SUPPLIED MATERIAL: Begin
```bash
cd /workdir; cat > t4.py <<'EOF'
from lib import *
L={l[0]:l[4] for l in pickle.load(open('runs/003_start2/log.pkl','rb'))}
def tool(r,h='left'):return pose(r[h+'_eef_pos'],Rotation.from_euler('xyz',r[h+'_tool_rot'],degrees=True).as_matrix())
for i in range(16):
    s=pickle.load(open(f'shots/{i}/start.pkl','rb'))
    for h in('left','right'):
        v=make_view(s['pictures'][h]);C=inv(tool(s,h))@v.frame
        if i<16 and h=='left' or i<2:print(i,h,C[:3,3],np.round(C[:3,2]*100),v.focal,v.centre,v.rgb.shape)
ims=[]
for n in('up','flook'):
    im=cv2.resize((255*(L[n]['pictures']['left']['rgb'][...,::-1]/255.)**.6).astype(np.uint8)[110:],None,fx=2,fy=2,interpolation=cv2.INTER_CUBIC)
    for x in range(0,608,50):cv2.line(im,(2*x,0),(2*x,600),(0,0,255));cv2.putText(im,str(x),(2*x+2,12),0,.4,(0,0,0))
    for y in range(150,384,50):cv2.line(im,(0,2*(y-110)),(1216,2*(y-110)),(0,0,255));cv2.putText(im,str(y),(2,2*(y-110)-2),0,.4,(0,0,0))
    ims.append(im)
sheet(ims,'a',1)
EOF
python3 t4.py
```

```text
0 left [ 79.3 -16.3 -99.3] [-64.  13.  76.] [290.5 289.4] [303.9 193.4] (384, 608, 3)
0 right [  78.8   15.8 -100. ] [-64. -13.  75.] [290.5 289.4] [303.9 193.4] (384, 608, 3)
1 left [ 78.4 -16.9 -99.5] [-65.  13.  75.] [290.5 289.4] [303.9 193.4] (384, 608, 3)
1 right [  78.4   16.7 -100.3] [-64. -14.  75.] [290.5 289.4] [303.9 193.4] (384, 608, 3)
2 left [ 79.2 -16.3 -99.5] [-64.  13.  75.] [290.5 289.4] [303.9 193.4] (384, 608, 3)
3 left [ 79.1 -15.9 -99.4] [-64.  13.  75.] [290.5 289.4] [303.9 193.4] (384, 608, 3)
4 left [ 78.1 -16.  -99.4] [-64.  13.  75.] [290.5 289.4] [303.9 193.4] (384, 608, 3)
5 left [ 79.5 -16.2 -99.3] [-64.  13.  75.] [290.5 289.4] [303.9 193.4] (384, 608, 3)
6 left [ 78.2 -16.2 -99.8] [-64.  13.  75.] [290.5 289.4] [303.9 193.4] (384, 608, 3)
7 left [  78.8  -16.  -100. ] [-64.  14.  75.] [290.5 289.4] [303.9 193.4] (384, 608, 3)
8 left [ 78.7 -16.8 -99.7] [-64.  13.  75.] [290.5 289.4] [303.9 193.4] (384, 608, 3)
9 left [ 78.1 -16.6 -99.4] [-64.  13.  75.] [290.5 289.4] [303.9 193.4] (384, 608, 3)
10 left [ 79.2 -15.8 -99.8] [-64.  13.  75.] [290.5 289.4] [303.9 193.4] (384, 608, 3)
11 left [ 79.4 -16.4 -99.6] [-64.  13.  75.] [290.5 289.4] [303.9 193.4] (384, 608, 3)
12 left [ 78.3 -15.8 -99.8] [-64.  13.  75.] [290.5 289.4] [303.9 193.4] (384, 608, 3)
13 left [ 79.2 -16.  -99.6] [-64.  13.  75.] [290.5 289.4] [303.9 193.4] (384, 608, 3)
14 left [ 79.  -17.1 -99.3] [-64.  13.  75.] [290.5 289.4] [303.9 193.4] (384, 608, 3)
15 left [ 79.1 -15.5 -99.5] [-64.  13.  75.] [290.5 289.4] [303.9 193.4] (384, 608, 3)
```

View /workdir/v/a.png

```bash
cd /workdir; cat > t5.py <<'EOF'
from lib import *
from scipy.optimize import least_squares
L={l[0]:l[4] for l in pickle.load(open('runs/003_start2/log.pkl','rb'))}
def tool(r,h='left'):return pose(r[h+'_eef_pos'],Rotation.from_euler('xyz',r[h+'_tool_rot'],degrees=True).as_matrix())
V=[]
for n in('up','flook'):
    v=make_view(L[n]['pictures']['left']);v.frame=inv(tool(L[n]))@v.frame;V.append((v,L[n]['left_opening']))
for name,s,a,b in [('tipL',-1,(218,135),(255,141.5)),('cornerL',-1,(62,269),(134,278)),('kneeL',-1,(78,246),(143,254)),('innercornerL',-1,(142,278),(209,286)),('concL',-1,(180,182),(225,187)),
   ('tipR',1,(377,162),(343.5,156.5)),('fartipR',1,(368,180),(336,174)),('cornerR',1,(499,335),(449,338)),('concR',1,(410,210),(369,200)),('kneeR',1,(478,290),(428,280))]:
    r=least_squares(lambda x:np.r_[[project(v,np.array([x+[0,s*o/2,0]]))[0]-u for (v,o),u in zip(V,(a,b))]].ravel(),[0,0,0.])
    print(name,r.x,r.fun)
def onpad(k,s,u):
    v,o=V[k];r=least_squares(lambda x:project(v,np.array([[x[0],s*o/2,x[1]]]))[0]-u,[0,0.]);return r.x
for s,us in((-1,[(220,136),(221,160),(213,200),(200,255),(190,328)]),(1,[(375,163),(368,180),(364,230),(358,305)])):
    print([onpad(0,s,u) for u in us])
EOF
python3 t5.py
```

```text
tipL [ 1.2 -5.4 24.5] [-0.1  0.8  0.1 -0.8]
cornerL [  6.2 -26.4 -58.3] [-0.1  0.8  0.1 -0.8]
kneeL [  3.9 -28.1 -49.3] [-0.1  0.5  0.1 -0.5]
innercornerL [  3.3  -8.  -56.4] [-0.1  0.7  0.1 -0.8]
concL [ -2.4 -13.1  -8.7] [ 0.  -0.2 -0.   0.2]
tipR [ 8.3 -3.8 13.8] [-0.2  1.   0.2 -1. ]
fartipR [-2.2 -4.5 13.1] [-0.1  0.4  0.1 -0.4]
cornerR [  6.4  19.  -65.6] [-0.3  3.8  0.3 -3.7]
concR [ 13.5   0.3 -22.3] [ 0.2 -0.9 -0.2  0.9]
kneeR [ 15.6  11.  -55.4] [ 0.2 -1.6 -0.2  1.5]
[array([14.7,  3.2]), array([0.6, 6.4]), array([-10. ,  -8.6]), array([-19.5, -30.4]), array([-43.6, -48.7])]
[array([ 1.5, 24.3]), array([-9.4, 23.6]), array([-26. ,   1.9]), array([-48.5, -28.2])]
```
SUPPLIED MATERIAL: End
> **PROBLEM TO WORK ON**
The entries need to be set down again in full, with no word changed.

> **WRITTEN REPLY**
```bash
cd /workdir; cat > t4.py <<'EOF'
from lib import *
L={l[0]:l[4] for l in pickle.load(open('runs/003_start2/log.pkl','rb'))}
def tool(r,h='left'):return pose(r[h+'_eef_pos'],Rotation.from_euler('xyz',r[h+'_tool_rot'],degrees=True).as_matrix())
for i in range(16):
    s=pickle.load(open(f'shots/{i}/start.pkl','rb'))
    for h in('left','right'):
        v=make_view(s['pictures'][h]);C=inv(tool(s,h))@v.frame
        if i<16 and h=='left' or i<2:print(i,h,C[:3,3],np.round(C[:3,2]*100),v.focal,v.centre,v.rgb.shape)
ims=[]
for n in('up','flook'):
    im=cv2.resize((255*(L[n]['pictures']['left']['rgb'][...,::-1]/255.)**.6).astype(np.uint8)[110:],None,fx=2,fy=2,interpolation=cv2.INTER_CUBIC)
    for x in range(0,608,50):cv2.line(im,(2*x,0),(2*x,600),(0,0,255));cv2.putText(im,str(x),(2*x+2,12),0,.4,(0,0,0))
    for y in range(150,384,50):cv2.line(im,(0,2*(y-110)),(1216,2*(y-110)),(0,0,255));cv2.putText(im,str(y),(2,2*(y-110)-2),0,.4,(0,0,0))
    ims.append(im)
sheet(ims,'a',1)
EOF
python3 t4.py
```

```text
0 left [ 79.3 -16.3 -99.3] [-64.  13.  76.] [290.5 289.4] [303.9 193.4] (384, 608, 3)
0 right [  78.8   15.8 -100. ] [-64. -13.  75.] [290.5 289.4] [303.9 193.4] (384, 608, 3)
1 left [ 78.4 -16.9 -99.5] [-65.  13.  75.] [290.5 289.4] [303.9 193.4] (384, 608, 3)
1 right [  78.4   16.7 -100.3] [-64. -14.  75.] [290.5 289.4] [303.9 193.4] (384, 608, 3)
2 left [ 79.2 -16.3 -99.5] [-64.  13.  75.] [290.5 289.4] [303.9 193.4] (384, 608, 3)
3 left [ 79.1 -15.9 -99.4] [-64.  13.  75.] [290.5 289.4] [303.9 193.4] (384, 608, 3)
4 left [ 78.1 -16.  -99.4] [-64.  13.  75.] [290.5 289.4] [303.9 193.4] (384, 608, 3)
5 left [ 79.5 -16.2 -99.3] [-64.  13.  75.] [290.5 289.4] [303.9 193.4] (384, 608, 3)
6 left [ 78.2 -16.2 -99.8] [-64.  13.  75.] [290.5 289.4] [303.9 193.4] (384, 608, 3)
7 left [  78.8  -16.  -100. ] [-64.  14.  75.] [290.5 289.4] [303.9 193.4] (384, 608, 3)
8 left [ 78.7 -16.8 -99.7] [-64.  13.  75.] [290.5 289.4] [303.9 193.4] (384, 608, 3)
9 left [ 78.1 -16.6 -99.4] [-64.  13.  75.] [290.5 289.4] [303.9 193.4] (384, 608, 3)
10 left [ 79.2 -15.8 -99.8] [-64.  13.  75.] [290.5 289.4] [303.9 193.4] (384, 608, 3)
11 left [ 79.4 -16.4 -99.6] [-64.  13.  75.] [290.5 289.4] [303.9 193.4] (384, 608, 3)
12 left [ 78.3 -15.8 -99.8] [-64.  13.  75.] [290.5 289.4] [303.9 193.4] (384, 608, 3)
13 left [ 79.2 -16.  -99.6] [-64.  13.  75.] [290.5 289.4] [303.9 193.4] (384, 608, 3)
14 left [ 79.  -17.1 -99.3] [-64.  13.  75.] [290.5 289.4] [303.9 193.4] (384, 608, 3)
15 left [ 79.1 -15.5 -99.5] [-64.  13.  75.] [290.5 289.4] [303.9 193.4] (384, 608, 3)
```

View /workdir/v/a.png

```bash
cd /workdir; cat > t5.py <<'EOF'
from lib import *
from scipy.optimize import least_squares
L={l[0]:l[4] for l in pickle.load(open('runs/003_start2/log.pkl','rb'))}
def tool(r,h='left'):return pose(r[h+'_eef_pos'],Rotation.from_euler('xyz',r[h+'_tool_rot'],degrees=True).as_matrix())
V=[]
for n in('up','flook'):
    v=make_view(L[n]['pictures']['left']);v.frame=inv(tool(L[n]))@v.frame;V.append((v,L[n]['left_opening']))
for name,s,a,b in [('tipL',-1,(218,135),(255,141.5)),('cornerL',-1,(62,269),(134,278)),('kneeL',-1,(78,246),(143,254)),('innercornerL',-1,(142,278),(209,286)),('concL',-1,(180,182),(225,187)),
   ('tipR',1,(377,162),(343.5,156.5)),('fartipR',1,(368,180),(336,174)),('cornerR',1,(499,335),(449,338)),('concR',1,(410,210),(369,200)),('kneeR',1,(478,290),(428,280))]:
    r=least_squares(lambda x:np.r_[[project(v,np.array([x+[0,s*o/2,0]]))[0]-u for (v,o),u in zip(V,(a,b))]].ravel(),[0,0,0.])
    print(name,r.x,r.fun)
def onpad(k,s,u):
    v,o=V[k];r=least_squares(lambda x:project(v,np.array([[x[0],s*o/2,x[1]]]))[0]-u,[0,0.]);return r.x
for s,us in((-1,[(220,136),(221,160),(213,200),(200,255),(190,328)]),(1,[(375,163),(368,180),(364,230),(358,305)])):
    print([onpad(0,s,u) for u in us])
EOF
python3 t5.py
```

```text
tipL [ 1.2 -5.4 24.5] [-0.1  0.8  0.1 -0.8]
cornerL [  6.2 -26.4 -58.3] [-0.1  0.8  0.1 -0.8]
kneeL [  3.9 -28.1 -49.3] [-0.1  0.5  0.1 -0.5]
innercornerL [  3.3  -8.  -56.4] [-0.1  0.7  0.1 -0.8]
concL [ -2.4 -13.1  -8.7] [ 0.  -0.2 -0.   0.2]
tipR [ 8.3 -3.8 13.8] [-0.2  1.   0.2 -1. ]
fartipR [-2.2 -4.5 13.1] [-0.1  0.4  0.1 -0.4]
cornerR [  6.4  19.  -65.6] [-0.3  3.8  0.3 -3.7]
concR [ 13.5   0.3 -22.3] [ 0.2 -0.9 -0.2  0.9]
kneeR [ 15.6  11.  -55.4] [ 0.2 -1.6 -0.2  1.5]
[array([14.7,  3.2]), array([0.6, 6.4]), array([-10. ,  -8.6]), array([-19.5, -30.4]), array([-43.6, -48.7])]
[array([ 1.5, 24.3]), array([-9.4, 23.6]), array([-26. ,   1.9]), array([-48.5, -28.2])]
```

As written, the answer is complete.